We conducted a 45-day temperature-controlled laboratory experiment with adult O. hupensis from Hubei Gongan County, China, exposing snails to the Low Temp group (5 ˚C), the Control group (25 ˚C), and the High Temp group (30 ˚C) to assess body-size-dependent survival. We then analyzed O. hupensis surveillance data from 1990 to 2022 across 12 provinces in China (34,554 villages), linked to climate data downloaded from ERA5-Land. We developed sliding-window models to examine climate exposure across life stages to assess population-level responses to climate warming, and used general linear mixed-effects models to explore the environmental factors influencing climate responses (geographic variables: latitude, longitude, altitude, land use, historical climate variability). Model performance was evaluated to identify the best predictive models, which were subsequently used to project future O. hupensis density under the SSP1-2.6, SSP2-4.5, and SSP5-8.5 scenarios. We further sampled 240 wild O. hupensis and measured their body sizes to validate the previous results inversely.

Results

At the individual level, we observed that larger snails had a higher survival rate at both the Low Temp group (91.6%, 95% CI 85.8–97.7%) and High Temp group (45.7%, 95% CI 31.9–65.6%) compared with the control group (76.5%, 95% CI 58.7–99.5%).

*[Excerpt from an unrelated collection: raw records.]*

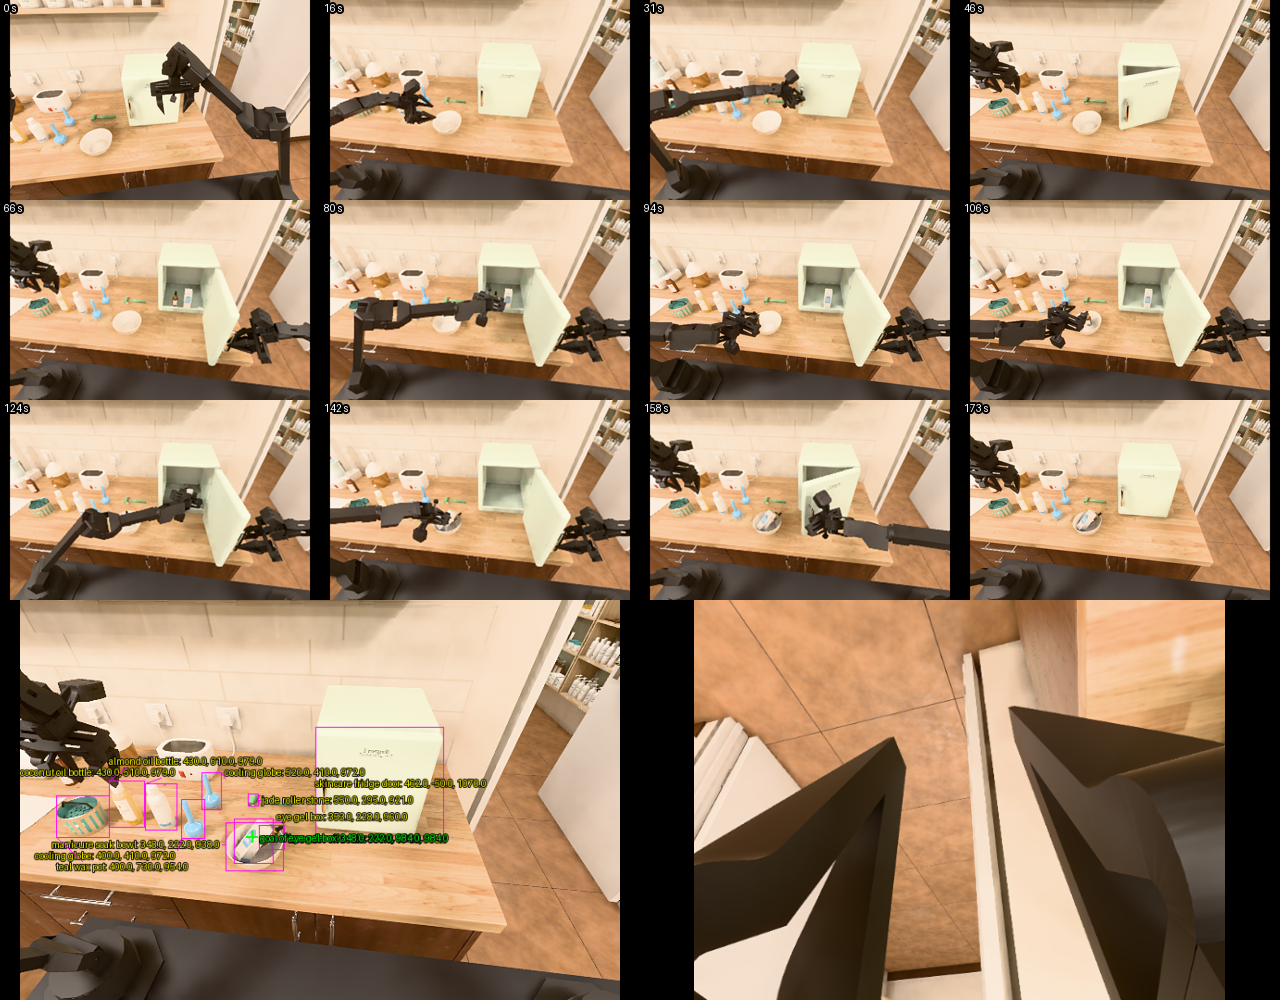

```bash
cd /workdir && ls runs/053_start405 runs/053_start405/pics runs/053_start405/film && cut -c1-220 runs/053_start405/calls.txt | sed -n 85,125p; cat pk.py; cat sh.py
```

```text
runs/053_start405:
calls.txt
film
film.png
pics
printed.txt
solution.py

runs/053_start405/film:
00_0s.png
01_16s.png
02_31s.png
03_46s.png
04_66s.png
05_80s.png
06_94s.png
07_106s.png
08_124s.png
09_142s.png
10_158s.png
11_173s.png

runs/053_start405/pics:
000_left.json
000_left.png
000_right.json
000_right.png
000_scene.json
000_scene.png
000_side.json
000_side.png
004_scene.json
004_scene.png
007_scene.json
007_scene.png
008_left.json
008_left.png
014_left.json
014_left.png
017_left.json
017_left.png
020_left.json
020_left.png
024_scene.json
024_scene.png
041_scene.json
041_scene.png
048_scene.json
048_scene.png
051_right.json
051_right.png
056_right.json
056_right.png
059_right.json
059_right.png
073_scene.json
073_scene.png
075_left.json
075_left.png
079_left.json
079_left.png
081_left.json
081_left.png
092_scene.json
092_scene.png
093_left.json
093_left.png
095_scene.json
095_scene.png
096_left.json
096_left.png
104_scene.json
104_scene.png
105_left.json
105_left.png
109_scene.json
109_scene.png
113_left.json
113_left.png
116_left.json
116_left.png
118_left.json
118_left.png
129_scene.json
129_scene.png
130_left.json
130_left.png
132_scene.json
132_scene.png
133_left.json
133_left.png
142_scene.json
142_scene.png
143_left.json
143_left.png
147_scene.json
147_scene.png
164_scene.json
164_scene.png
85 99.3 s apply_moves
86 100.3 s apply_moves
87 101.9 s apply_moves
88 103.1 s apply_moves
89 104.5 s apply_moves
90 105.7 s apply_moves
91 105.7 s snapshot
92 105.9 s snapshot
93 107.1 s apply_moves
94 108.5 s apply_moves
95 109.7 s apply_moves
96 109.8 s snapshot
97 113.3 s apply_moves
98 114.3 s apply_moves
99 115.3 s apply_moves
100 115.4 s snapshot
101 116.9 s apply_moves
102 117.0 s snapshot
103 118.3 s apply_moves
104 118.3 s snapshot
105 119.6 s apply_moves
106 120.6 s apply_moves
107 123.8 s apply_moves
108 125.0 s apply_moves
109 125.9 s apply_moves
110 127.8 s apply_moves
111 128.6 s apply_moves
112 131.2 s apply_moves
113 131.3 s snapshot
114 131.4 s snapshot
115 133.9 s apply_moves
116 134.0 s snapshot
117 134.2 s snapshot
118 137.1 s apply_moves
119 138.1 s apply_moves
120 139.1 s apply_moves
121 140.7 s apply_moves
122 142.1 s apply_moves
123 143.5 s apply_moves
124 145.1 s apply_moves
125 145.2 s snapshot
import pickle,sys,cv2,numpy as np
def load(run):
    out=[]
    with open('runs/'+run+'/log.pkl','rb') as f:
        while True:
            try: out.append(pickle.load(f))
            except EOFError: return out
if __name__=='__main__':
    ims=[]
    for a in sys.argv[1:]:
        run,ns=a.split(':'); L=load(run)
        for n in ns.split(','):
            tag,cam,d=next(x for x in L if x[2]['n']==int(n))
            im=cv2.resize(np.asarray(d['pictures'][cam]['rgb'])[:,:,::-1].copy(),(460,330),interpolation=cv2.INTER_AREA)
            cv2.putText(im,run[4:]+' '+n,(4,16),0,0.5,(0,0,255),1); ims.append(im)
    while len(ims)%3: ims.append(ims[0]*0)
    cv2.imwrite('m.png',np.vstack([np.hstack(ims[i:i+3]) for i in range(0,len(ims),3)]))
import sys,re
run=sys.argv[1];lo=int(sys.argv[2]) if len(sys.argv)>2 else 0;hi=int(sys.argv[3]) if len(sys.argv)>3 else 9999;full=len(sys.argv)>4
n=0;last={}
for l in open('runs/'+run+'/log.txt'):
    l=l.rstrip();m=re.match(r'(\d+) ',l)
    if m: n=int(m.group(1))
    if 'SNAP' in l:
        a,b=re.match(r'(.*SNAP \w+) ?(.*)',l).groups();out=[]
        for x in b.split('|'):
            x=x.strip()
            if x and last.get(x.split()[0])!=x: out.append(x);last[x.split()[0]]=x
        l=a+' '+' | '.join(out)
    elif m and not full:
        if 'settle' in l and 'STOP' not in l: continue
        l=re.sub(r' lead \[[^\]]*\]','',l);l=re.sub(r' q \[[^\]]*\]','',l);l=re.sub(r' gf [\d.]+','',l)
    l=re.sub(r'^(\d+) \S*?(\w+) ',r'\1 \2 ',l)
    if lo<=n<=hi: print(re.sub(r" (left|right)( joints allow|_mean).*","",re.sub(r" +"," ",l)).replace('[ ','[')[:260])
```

At the population level, O. hupensis density closely tracks climate warming, with 92.0% of populations showing positive temperature sensitivity. Exposure during the coldest (January: 2.7 × 10–2, 95% CI 3 × 10–3–5.1 × 10–2; February: 3.3 × 10–2, 95% CI 1.1 × 10–2–5.6 × 10–2) and breeding seasons (April: 2.4 × 10–2, 95% CI 6 × 10–3–4.3 × 10–2; September–October: 3.5 × 10–2, 95% CI 2 × 10–3–6.8 × 10–2) had a greater influence on O. hupensis density under climate warming. O. hupensis in waterbody-dominated areas showed the largest density growth rates (ß = 1.6 × 10–1, 95% CI 1.1 × 10–1–2.2 × 10–1), whereas crop populations were the most sensitive to land cover, a 1% increase in crop cover was associated with a 0.2 increase in population density. At the ecosystem level, only 19.0–24.6% of populations were expected to benefit from climate change by 2100, and these benefiting populations were concentrated in regions where sampled wild snails had a mean body size of 8.2 mm. Cropland will account for 72.0% of populations benefiting from climate warming, compared with 17.2% in forests and 8.3% in impervious-dominated areas.

Conclusion

The O. hupensis populations grow under climate warming but are regulated by land-use types. To mitigate the impacts of climate warming and land-use on snails, surveillance and integrated interventions should be strengthened through multi-sector collaboration.